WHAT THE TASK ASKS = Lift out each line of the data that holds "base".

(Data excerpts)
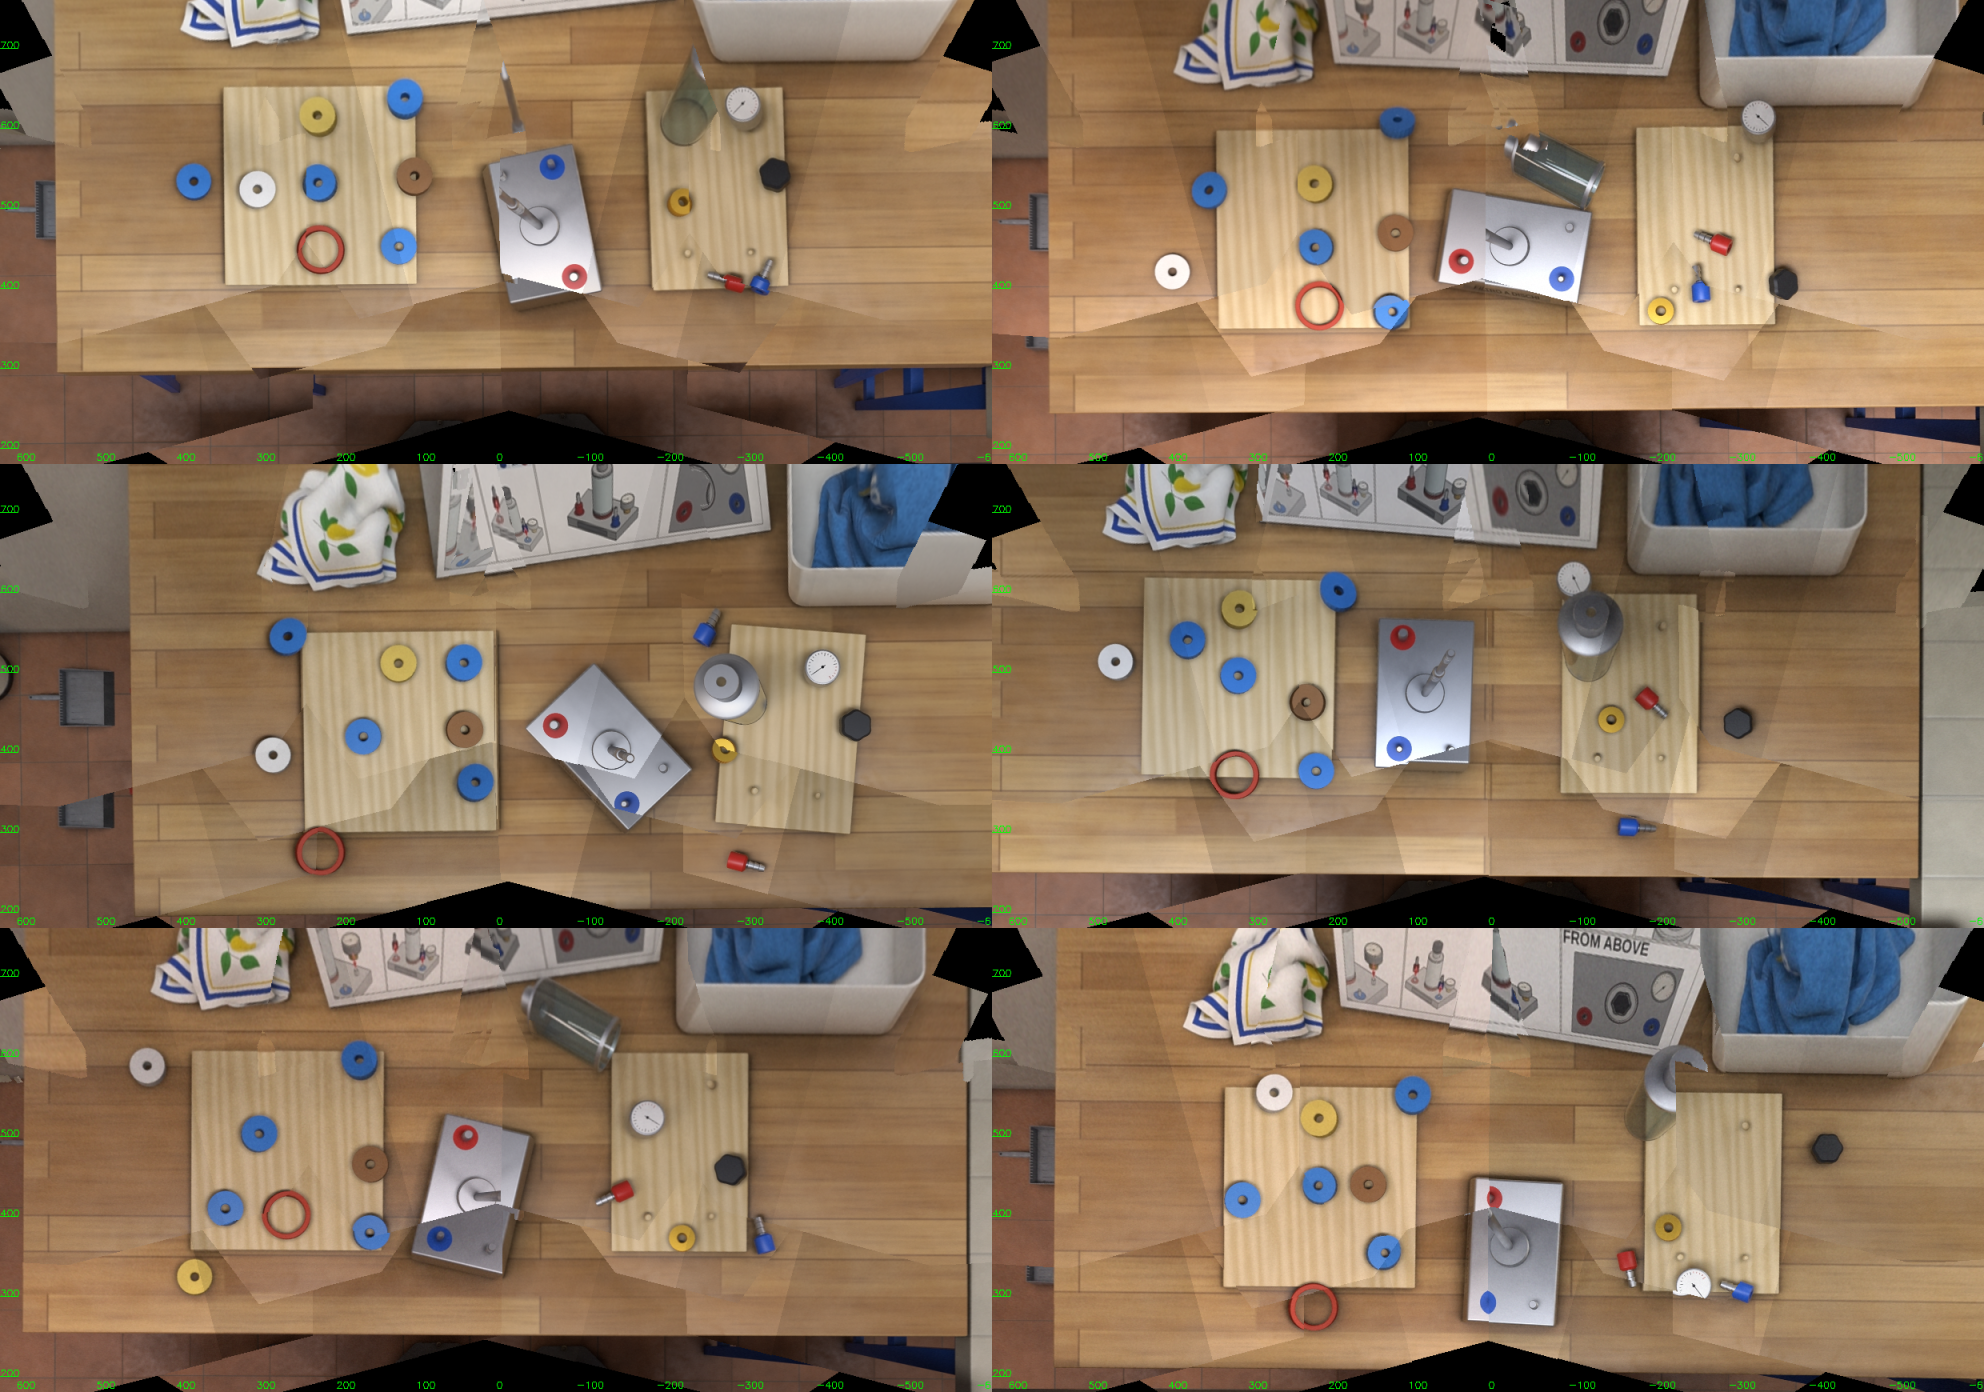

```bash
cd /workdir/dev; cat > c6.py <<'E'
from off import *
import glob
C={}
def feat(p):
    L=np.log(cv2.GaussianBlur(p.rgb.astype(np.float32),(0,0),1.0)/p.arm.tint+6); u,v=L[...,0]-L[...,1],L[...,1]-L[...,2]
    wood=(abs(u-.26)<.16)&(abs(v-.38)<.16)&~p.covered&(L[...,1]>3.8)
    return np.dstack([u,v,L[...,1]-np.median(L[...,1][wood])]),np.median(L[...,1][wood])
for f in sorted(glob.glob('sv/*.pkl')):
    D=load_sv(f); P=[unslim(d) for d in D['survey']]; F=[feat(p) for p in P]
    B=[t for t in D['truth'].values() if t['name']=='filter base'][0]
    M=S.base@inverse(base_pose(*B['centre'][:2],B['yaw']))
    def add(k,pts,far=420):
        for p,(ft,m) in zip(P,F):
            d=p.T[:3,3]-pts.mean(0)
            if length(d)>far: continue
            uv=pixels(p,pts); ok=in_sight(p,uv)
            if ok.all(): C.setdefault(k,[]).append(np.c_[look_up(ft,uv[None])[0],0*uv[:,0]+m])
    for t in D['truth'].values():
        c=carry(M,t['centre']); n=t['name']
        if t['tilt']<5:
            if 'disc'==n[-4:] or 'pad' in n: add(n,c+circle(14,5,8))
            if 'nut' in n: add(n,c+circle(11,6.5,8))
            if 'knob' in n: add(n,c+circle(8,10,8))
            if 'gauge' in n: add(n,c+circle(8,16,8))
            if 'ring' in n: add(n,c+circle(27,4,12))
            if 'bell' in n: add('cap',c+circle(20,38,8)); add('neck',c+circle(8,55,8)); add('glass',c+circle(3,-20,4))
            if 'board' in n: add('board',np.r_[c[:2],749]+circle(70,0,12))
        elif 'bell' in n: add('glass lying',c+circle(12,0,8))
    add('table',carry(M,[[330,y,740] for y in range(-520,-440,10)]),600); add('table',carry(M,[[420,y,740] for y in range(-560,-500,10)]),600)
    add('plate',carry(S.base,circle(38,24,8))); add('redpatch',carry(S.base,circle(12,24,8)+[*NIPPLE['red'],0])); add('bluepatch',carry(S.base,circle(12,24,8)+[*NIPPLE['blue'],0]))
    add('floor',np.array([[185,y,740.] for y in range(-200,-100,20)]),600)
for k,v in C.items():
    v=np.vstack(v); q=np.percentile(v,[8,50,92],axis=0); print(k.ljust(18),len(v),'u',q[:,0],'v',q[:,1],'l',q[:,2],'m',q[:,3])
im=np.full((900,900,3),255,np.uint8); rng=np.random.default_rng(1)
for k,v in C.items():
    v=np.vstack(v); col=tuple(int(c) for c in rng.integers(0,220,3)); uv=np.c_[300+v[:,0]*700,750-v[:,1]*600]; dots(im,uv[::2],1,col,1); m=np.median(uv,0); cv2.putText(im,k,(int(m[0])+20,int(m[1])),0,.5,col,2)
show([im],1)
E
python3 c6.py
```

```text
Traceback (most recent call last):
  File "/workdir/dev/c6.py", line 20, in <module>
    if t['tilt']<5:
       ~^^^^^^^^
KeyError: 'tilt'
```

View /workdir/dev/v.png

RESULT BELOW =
    B=[t for t in D['truth'].values() if t['name']=='filter base'][0]
    M=S.base@inverse(base_pose(*B['centre'][:2],B['yaw']))
    add('plate',carry(S.base,circle(38,24,8))); add('redpatch',carry(S.base,circle(12,24,8)+[*NIPPLE['red'],0])); add('bluepatch',carry(S.base,circle(12,24,8)+[*NIPPLE['blue'],0]))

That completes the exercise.